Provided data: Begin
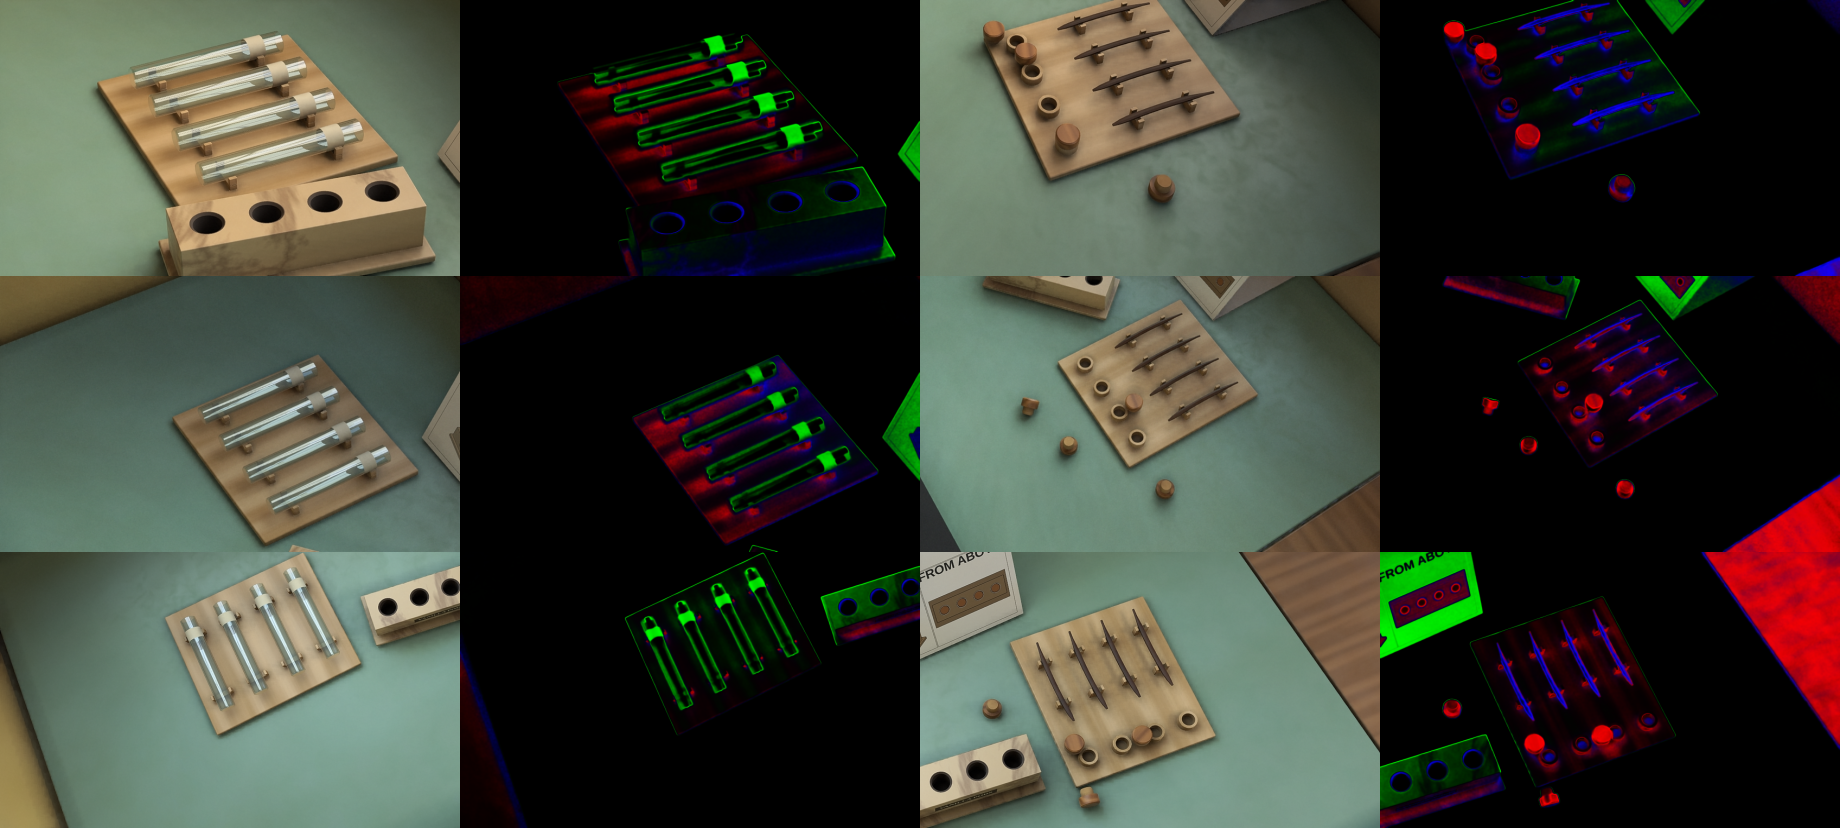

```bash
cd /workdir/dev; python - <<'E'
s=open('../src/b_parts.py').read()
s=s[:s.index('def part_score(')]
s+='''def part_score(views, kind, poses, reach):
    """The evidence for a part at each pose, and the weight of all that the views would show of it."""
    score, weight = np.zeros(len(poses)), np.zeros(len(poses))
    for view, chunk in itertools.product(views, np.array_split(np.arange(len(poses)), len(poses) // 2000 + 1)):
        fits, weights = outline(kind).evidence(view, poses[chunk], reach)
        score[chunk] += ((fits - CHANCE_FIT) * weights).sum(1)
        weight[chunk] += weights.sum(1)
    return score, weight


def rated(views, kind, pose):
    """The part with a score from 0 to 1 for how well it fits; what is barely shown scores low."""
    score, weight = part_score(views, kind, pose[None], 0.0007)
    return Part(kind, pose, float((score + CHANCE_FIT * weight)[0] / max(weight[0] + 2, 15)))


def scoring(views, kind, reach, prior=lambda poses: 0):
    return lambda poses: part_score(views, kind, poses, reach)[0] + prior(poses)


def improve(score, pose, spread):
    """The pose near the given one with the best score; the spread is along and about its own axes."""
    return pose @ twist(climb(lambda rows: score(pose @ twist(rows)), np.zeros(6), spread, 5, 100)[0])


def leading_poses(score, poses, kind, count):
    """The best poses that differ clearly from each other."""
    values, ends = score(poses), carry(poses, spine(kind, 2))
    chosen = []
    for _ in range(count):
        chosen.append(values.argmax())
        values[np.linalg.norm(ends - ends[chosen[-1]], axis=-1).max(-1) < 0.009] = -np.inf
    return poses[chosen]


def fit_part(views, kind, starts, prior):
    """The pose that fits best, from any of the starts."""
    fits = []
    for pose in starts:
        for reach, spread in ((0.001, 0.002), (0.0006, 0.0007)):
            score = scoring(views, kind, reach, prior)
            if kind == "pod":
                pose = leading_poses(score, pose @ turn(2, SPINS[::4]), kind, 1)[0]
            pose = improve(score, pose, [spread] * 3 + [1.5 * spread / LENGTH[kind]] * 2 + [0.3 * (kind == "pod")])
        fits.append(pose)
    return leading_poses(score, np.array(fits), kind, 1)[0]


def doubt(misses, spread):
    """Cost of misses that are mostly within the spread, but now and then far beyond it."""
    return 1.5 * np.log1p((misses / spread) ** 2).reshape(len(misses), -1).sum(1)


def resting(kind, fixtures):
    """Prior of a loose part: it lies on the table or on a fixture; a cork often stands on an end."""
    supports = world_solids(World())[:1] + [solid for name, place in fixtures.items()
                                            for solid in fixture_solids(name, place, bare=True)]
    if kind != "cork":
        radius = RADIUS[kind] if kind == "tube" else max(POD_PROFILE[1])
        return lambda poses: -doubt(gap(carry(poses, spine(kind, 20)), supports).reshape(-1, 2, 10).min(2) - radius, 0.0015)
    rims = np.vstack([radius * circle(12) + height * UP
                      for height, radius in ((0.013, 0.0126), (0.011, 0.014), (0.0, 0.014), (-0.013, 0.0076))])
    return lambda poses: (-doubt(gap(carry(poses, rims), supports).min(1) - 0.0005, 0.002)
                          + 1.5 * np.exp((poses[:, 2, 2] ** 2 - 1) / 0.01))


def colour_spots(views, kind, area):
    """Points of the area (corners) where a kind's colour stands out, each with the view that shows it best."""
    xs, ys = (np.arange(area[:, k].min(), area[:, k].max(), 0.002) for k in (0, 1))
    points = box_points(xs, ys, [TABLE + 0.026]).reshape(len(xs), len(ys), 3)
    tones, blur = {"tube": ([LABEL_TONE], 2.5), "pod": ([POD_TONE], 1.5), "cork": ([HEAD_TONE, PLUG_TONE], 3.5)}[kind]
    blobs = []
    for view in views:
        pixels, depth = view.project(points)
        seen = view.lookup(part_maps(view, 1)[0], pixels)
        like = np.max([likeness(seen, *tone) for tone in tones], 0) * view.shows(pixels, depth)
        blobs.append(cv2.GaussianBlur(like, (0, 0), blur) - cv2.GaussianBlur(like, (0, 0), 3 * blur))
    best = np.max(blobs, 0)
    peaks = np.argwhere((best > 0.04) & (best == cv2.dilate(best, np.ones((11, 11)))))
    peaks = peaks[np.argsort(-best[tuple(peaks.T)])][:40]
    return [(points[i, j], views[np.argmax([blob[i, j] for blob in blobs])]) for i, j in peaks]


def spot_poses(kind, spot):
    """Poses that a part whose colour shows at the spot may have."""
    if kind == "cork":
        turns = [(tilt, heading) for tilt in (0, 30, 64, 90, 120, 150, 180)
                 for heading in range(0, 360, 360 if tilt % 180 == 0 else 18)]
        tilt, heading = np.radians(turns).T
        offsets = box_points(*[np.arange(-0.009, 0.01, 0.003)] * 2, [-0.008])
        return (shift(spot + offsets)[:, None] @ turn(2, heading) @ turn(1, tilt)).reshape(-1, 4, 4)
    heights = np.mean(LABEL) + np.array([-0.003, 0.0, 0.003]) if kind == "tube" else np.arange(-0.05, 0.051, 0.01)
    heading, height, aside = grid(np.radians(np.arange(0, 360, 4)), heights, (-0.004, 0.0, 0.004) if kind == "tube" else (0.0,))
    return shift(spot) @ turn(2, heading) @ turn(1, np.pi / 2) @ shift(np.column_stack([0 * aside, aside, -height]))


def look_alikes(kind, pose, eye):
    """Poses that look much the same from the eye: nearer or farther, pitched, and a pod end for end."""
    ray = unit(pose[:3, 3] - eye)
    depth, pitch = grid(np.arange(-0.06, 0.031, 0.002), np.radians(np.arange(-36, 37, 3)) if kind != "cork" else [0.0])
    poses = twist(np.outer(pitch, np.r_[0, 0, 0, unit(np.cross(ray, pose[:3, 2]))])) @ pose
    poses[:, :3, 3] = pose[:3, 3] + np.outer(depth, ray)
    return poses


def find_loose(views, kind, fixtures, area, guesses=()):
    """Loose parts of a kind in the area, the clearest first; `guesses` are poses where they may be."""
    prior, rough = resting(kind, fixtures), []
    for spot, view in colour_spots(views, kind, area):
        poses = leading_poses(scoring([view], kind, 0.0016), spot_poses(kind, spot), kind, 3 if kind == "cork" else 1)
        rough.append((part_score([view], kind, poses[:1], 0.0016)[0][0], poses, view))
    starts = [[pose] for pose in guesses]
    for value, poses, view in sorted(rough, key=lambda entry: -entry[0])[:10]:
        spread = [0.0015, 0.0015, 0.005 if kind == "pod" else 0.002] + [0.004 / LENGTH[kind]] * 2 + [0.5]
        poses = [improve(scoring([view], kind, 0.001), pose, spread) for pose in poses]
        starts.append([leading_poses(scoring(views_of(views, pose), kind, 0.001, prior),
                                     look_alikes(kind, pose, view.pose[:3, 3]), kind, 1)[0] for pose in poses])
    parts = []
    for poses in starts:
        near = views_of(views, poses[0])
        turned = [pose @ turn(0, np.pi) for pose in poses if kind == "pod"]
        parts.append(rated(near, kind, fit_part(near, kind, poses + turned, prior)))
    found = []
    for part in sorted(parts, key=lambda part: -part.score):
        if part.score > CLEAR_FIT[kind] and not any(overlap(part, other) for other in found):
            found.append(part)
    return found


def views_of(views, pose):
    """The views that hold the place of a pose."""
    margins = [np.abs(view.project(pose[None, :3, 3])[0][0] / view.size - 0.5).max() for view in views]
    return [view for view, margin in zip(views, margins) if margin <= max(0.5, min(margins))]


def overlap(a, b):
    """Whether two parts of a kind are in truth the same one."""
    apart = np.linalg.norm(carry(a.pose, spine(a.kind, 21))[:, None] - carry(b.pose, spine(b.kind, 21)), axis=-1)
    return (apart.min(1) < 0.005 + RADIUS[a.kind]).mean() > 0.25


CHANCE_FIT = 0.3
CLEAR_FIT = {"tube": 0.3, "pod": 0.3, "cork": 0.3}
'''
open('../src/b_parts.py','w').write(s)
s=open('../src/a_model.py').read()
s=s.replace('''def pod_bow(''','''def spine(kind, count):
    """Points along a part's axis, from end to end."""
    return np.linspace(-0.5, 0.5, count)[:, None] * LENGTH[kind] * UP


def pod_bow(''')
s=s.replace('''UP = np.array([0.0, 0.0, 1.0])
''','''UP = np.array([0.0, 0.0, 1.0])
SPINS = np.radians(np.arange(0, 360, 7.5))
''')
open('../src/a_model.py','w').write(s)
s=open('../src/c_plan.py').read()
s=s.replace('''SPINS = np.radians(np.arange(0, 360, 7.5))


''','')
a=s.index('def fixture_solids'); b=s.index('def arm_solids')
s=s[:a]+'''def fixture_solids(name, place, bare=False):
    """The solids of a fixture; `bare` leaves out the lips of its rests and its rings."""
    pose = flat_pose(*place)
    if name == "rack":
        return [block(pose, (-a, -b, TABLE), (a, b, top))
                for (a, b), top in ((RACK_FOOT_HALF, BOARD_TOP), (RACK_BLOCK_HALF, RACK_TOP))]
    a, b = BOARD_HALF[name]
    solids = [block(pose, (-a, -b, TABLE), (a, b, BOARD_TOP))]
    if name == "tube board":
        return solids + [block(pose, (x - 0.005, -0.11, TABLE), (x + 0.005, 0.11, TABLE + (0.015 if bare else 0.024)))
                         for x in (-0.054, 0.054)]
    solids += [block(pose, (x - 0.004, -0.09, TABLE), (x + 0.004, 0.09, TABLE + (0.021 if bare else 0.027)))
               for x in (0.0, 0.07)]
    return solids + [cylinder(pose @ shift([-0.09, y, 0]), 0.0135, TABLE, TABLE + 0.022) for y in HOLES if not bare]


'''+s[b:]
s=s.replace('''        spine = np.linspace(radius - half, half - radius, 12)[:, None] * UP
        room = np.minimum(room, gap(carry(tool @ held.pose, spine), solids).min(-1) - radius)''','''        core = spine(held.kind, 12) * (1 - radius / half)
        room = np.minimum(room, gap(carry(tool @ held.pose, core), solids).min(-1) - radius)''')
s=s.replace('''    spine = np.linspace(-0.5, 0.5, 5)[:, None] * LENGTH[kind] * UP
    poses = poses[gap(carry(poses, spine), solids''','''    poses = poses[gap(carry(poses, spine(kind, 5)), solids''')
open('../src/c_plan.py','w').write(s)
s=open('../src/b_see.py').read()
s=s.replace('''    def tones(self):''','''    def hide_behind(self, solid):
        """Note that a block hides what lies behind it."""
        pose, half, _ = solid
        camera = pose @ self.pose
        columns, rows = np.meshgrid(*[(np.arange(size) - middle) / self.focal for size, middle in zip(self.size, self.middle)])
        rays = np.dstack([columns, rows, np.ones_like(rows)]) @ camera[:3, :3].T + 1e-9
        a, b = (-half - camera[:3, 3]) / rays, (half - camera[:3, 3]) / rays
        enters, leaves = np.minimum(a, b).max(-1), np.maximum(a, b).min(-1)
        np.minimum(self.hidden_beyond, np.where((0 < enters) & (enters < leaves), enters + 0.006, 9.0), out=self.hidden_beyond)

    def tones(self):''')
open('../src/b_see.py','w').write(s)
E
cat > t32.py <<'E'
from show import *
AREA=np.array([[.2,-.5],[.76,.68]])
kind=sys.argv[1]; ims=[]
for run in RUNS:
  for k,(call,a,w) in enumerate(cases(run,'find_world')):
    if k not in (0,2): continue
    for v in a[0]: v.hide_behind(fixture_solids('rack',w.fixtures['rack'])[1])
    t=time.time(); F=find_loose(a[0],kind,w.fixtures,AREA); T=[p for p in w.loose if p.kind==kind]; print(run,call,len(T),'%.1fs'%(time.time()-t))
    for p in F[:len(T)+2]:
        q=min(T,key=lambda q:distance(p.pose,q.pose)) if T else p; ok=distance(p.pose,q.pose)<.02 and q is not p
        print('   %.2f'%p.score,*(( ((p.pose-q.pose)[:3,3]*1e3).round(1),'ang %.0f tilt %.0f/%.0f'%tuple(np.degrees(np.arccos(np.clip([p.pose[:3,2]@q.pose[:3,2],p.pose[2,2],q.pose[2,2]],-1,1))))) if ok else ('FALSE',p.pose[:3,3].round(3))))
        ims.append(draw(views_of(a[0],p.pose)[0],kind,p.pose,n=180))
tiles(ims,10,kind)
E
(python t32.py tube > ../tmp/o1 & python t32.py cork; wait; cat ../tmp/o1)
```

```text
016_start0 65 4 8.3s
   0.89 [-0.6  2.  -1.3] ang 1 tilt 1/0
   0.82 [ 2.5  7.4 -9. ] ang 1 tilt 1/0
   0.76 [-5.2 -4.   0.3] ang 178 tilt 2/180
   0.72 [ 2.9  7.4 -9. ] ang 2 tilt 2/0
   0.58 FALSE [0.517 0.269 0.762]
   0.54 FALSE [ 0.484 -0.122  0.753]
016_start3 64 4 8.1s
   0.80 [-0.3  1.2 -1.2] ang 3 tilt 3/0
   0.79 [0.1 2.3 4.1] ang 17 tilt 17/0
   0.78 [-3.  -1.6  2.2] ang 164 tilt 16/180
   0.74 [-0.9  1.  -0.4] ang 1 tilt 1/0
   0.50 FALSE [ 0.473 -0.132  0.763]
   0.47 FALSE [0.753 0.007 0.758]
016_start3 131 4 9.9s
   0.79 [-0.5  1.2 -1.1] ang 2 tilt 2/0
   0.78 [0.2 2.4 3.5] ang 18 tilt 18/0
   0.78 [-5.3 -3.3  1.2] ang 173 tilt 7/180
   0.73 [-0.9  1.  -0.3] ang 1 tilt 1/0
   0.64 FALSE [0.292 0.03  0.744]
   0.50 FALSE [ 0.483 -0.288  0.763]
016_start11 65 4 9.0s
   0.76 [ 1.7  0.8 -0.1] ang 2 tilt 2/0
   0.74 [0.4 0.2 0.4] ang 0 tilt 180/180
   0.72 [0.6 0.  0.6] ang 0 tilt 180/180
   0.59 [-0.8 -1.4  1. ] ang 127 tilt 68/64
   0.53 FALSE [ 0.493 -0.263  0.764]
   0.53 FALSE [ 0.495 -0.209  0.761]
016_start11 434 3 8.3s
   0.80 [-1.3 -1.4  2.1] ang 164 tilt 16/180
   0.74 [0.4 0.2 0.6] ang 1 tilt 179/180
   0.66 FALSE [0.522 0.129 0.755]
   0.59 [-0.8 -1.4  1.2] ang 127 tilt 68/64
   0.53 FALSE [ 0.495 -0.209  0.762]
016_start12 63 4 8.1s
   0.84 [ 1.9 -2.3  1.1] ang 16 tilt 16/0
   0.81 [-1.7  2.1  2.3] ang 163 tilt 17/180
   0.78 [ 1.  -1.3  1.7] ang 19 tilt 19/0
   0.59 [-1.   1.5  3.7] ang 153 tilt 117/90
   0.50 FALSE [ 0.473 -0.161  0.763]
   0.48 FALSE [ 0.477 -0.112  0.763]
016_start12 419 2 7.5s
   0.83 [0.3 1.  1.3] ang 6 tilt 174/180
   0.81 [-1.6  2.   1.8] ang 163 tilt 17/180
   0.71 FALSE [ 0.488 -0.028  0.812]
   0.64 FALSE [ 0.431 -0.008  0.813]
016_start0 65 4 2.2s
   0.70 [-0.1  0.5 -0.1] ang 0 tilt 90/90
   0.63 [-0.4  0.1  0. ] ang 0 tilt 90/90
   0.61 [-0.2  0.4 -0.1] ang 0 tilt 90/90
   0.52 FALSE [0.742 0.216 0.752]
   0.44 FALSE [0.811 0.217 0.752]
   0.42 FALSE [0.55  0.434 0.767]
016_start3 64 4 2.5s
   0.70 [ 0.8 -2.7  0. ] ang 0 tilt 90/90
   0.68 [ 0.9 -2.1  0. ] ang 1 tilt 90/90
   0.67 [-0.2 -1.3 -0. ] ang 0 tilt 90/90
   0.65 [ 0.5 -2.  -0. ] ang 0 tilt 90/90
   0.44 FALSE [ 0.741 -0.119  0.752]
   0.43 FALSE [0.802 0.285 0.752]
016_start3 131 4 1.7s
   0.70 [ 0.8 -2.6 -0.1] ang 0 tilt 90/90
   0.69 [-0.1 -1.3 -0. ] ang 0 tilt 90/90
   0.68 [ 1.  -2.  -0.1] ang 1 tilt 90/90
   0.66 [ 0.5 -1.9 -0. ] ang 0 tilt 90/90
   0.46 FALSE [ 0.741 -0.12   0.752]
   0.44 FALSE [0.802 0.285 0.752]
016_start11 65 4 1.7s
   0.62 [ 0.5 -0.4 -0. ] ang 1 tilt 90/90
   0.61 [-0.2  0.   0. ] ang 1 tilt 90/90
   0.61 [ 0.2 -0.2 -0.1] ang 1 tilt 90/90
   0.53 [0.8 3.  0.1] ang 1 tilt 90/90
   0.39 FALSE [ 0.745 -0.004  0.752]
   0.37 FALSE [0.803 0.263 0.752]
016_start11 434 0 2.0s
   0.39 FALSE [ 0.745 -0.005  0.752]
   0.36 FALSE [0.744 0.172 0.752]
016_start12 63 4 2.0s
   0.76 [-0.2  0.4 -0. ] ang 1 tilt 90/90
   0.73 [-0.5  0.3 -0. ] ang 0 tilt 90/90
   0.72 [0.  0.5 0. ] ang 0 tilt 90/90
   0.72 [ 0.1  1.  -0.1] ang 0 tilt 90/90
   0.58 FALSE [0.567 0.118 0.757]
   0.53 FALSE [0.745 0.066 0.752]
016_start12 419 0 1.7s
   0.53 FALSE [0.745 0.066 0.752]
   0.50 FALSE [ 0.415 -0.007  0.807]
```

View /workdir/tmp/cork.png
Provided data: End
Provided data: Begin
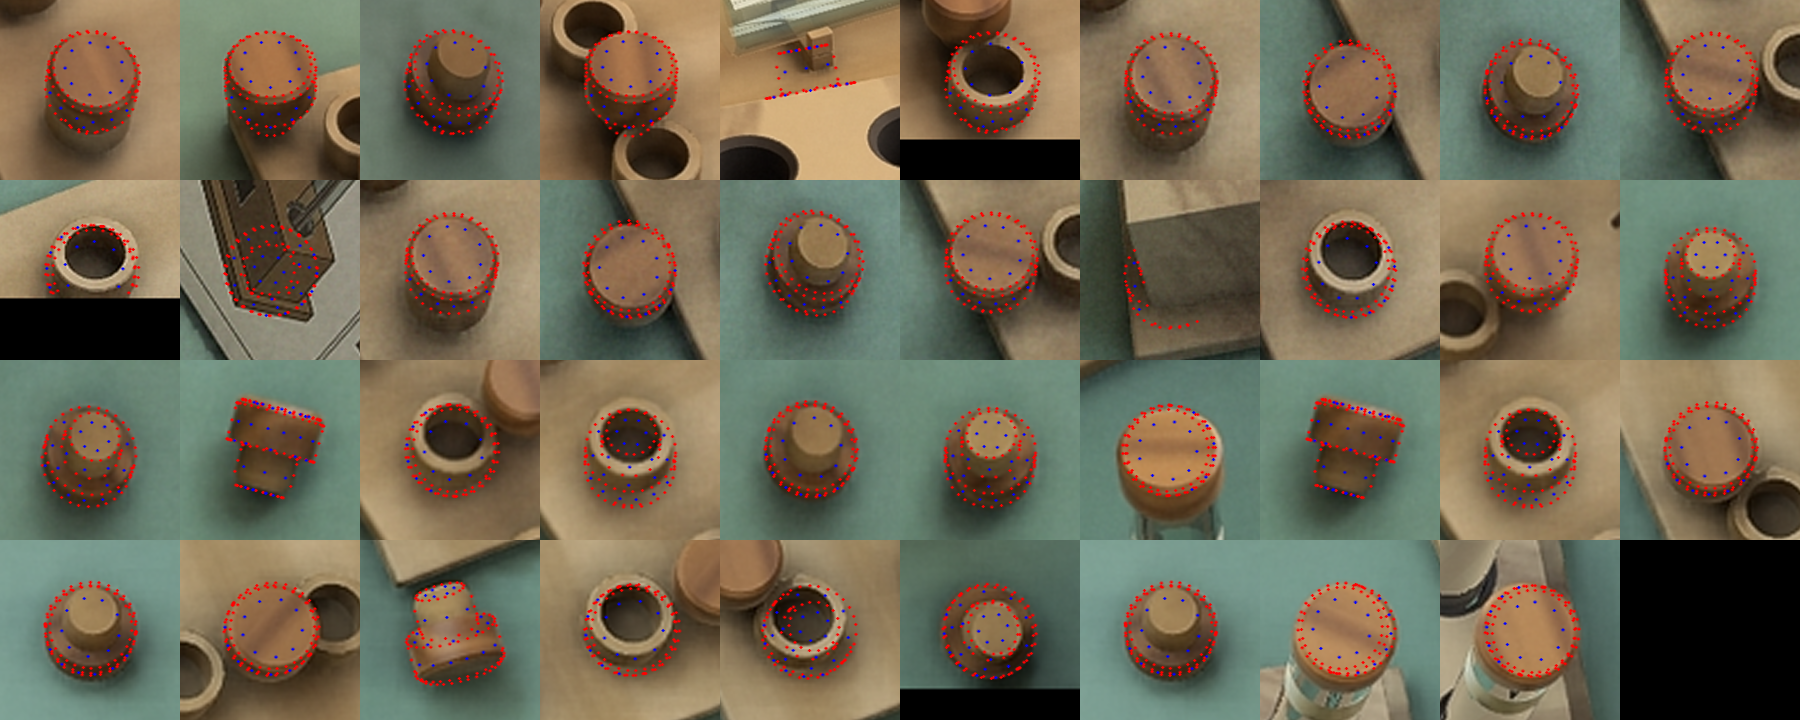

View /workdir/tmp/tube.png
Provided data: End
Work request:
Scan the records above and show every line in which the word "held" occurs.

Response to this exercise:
        room = np.minimum(room, gap(carry(tool @ held.pose, spine), solids).min(-1) - radius)''','''        core = spine(held.kind, 12) * (1 - radius / half)
        room = np.minimum(room, gap(carry(tool @ held.pose, core), solids).min(-1) - radius)''')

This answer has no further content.